Wednesday, March 2, 2011

Slow but Steady Progress

Well... I've been slacking a bit in the faithful posting world but it is what it is! In between work, more work, family life and few other things, we have managed to make somme progress in the home improvement department! We decided to do one room at a time, starting with the downstairs family room. We're still working in there but getting close to being done!

Here's a look at it from a few different angles a month ago:



So bare here!



And here!



And this is what it looks like now:





My father-in-law came up a few weekends ago and helped the hubs put together the sofa table. So much cheaper than purchasing one! I found the lamps at Habitat ReStore before we moved for a whopping three dollars a piece. They started out with the metal parts being a lovely brass color. Love me some brass! Nothing that a can of silver spray paint can't fix! I have plans to put more decorative items on the table but haven't made it to Hobby Lobby just yet...

The hubs and I actually made the bench together. I have to say I'm pretty darn proud of us! We did it with very minimal squabbling and it doesn't look too bad. The baskets are the perfect catch all for shoes, gloves, scarfs and whatever else gets dropped in them. I hate having clutter, or much of anything, lying around but its hard to get the hubs and the munchkin to put everything away. Baskets that encourage dumping seem to be the solution around here! The shelf was a cheap pick-up at JoAnn's. I spray painted it black and then covered the black with a crackle coat. It looks ok but I'm not sure I'll use the crackle stuff again, not super impressed with it. The mirrors I bought somewhere around ten years ago in the Wal-Mart clearance section. They started out an odd silverish nickle color that the hubs truly detested. Nothing that a can of cream spray paint can't fix! Add a few specks of green here and there a voila! I still want to add a cushion and some big pillows to the top of the bench but a quick emergency trip to New York sorta took the extra cash for the month... bummer!

Finally... I bought a new sign for the front door.



I'm so ready for spring!

~Andrea

Saturday, January 1, 2011

Inspiration!

I have been inspired. I am in love and super excited to start sharing with you. What is this new found inspiration you ask? DIY Projects. I.am.in.love. I think this blog might start shifting in such direction so I hope you enjoy the ride!

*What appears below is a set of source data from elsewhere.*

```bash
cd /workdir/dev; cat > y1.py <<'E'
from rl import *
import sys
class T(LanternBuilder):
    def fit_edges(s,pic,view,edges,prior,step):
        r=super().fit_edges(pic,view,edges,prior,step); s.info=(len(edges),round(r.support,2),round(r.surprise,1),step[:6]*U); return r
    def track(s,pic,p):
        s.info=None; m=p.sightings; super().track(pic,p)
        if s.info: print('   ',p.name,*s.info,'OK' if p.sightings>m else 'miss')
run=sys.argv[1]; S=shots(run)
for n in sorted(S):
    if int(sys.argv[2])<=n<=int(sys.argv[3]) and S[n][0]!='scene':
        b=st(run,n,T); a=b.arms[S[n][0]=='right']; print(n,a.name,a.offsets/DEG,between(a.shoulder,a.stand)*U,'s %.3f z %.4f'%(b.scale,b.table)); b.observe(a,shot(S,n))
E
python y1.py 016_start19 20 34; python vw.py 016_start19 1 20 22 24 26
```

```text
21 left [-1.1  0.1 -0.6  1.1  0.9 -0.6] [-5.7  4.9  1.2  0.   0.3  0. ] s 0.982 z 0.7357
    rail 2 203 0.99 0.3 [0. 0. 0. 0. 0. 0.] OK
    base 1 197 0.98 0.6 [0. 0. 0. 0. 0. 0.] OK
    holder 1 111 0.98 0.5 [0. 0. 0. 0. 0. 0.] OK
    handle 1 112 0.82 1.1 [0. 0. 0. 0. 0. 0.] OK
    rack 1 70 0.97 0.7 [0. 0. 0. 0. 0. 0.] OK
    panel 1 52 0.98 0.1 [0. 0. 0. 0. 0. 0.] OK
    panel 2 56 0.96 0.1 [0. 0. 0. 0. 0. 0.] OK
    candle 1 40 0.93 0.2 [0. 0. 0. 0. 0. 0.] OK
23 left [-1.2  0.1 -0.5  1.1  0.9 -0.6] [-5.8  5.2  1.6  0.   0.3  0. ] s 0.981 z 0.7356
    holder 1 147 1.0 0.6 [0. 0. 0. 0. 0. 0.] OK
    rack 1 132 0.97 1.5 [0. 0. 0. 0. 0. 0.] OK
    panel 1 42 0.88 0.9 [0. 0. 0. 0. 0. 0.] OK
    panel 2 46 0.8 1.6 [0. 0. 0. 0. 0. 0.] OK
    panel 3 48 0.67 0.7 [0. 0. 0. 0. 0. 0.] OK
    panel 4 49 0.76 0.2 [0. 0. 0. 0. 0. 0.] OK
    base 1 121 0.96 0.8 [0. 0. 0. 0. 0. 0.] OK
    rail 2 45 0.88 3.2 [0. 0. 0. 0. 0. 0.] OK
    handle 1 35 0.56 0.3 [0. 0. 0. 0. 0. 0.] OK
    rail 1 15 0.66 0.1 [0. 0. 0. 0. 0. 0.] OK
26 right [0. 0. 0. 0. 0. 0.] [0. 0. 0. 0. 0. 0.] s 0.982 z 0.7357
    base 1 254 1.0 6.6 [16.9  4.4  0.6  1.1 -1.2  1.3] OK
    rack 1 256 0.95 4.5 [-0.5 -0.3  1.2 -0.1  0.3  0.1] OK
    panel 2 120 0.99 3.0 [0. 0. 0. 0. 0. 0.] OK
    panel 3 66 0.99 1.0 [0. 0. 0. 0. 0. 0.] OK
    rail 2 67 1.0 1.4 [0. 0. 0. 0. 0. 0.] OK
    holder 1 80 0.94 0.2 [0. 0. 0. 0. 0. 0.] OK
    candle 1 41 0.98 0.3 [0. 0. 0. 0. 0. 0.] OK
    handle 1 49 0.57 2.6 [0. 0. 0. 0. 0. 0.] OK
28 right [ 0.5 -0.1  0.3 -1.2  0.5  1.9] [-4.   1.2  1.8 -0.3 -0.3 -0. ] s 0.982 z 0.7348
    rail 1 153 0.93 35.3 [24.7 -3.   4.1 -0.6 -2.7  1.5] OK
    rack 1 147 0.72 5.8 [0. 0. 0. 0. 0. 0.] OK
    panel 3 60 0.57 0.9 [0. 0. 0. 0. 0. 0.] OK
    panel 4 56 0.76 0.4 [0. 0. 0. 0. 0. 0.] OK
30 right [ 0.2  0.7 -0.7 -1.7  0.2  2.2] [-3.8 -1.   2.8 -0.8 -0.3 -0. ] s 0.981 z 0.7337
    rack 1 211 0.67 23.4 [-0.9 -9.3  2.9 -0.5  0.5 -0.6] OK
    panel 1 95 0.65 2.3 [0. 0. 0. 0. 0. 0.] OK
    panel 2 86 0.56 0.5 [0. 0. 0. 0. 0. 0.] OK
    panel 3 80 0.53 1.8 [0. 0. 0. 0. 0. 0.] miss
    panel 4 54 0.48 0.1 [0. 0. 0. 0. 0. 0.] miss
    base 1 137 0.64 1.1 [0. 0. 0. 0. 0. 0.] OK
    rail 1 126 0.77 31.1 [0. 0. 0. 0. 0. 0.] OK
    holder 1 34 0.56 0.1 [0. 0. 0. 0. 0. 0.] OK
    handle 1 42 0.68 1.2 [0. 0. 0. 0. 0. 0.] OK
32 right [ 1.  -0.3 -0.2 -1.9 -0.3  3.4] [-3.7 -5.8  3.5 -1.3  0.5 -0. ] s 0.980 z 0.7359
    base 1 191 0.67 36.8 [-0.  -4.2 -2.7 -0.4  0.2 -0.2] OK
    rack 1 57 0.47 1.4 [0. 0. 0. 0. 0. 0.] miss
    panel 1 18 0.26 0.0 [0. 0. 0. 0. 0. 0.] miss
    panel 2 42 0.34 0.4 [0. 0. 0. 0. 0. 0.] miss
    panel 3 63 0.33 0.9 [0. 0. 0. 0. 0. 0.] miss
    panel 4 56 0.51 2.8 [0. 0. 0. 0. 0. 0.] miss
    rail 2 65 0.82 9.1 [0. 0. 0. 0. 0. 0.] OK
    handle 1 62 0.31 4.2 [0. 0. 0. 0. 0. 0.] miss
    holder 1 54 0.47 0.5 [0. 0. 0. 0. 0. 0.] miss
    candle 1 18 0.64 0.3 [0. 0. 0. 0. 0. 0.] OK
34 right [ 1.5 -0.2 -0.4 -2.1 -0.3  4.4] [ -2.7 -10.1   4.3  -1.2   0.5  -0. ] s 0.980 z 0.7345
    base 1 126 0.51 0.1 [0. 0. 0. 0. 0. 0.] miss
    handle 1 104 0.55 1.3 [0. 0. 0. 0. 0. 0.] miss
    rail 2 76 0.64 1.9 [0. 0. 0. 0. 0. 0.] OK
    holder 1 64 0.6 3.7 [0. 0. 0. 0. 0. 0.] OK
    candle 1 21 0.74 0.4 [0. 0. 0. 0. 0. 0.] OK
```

My first project? Well... we just moved into a new house. A larger house, which is quite lovely in that I'm not running into walls constantly anymore but not so lovely in that we're a a little short on furniture. Although I've been drooling over the Ethan Allen catalog lately... I'm thinking the New Country Media Center would look b.e.a..utiful in my loft... I just can't quite bring myself to pay $5,000+ for an entertainment center. On to the new inspiration... ReStore by Habitat for Humanity and the GoodWill Store. I.love.them. They are my newest bestties.

Listen to me get carried away... entertainment centers. Something nice and pretty, dark wood with silver knobs. Yes, yes... this is what I'm dreaming of! Price... well... how about... $15. Um yeah.. I think that sounds fantastic. Not possible you say... let's see about that...

Here's what I bought:





Oh yes. I bought this lovely little dresser for $15. Wait, wait you say... I thought we were talking about entertainment centers. We are! Keep watching...





First we took all the drawers out. Then I decided it would work a little better and look more like it was intended to be an entertainment center if we took the middle shelf out, so we did just that!. We broke the lower drawers apart and used the wood to fill in the shelves. Some stripping, some sanding, some more stripping, some more sanding... yeah, yeah, you get the point: we put in some elbow grease time! Then for the stain...





Oh my, oh my... I.am.in.love. LOVE!!! Here's what it looks like with the pretty little silver knobs and sitting pretty in my new family room:





Like I said... love. The hubs and I were looking at a similar one at a local discount furniture store. They only wanted $600 for it. HA! I say, ha! I got mine for $60. Oh yes... you know you can picture my huge grin right about now.